Gérard Zénoni : C’est une première aujourd’hui, nous recevons Mylène Farmer. Alors, Mylène Farmer, d’abord merci d’être venue nous présenter ce film. Pour vous, c’est aussi une première mais on vous a vue dans beaucoup de clips qui ont beaucoup marqué, souvent. Je me demandais ce qui vous avait incitée à franchir le pas des clips au cinéma…
Mylène Farmer :
L’envie de jouer, tout simplement. Tout naturellement.

Jean-Luc Hess : Ca remonte à loin, cette envie de jouer ?
MF :
Très longtemps, oui.

JLH : Vous aviez quel âge, à peu près ? Enfin, toute petite fille ou adolescente ?
MF :
Non. J’ai peu de souvenirs. Peut-être l’âge de onze, douze ans.
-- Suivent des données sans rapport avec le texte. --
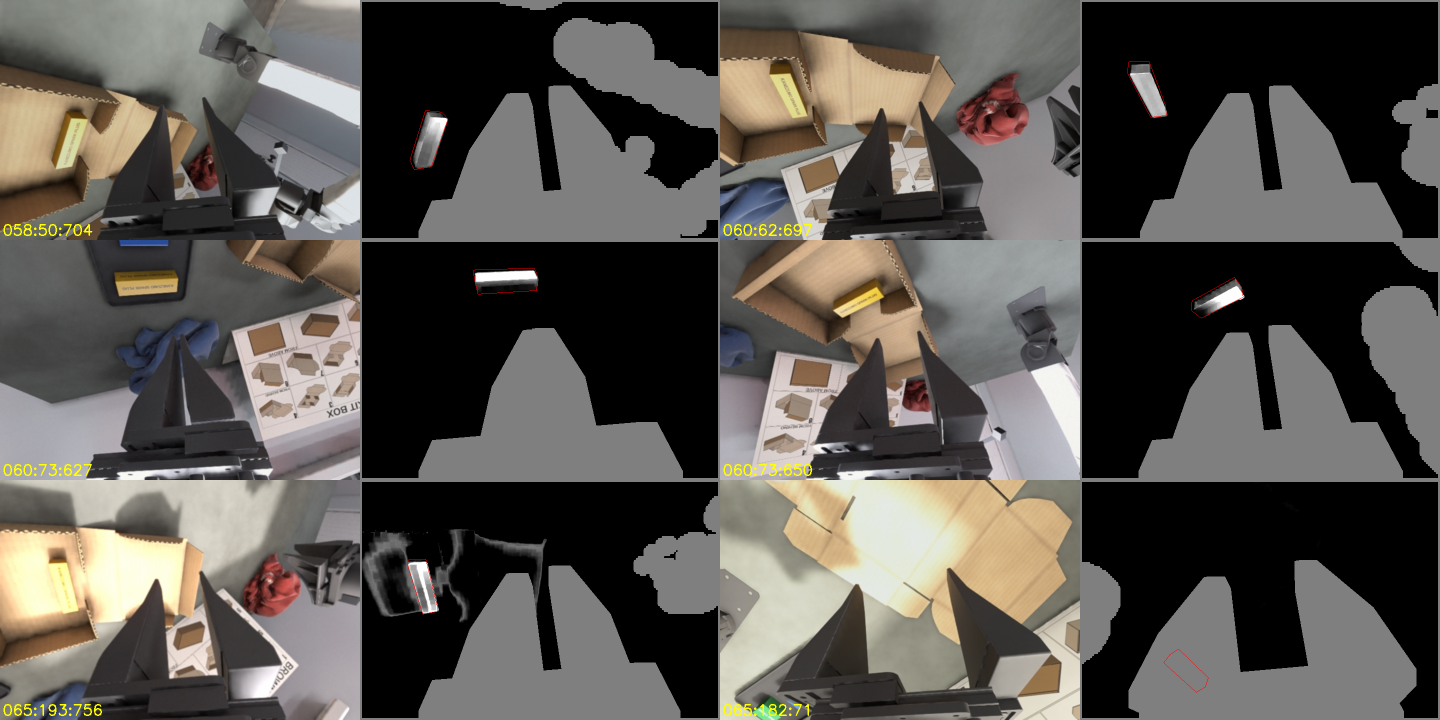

J’ai découvert le théâtre à l’école et j’ai suivi moi-même des cours de théâtre un peu plus tard, et cette envie de jouer.

JLH : Qu’est-ce qu’il y a de si formidable à jouer ? Enfin, c’est parce qu’on est quelqu’un d’autre ? C’est parce que… ?
MF :
C’est une schizophrénie tolérée ! (rires)

JLH : Une ambivalence !
MF :
Et cette envie que de jouer des personnages qui sont différents de moi et de rendre la vie moins fade.

JLH : Elle est très différente de vous, la Catherine du film « Giorgino »?
MF :
Je pense que nous avons des points communs.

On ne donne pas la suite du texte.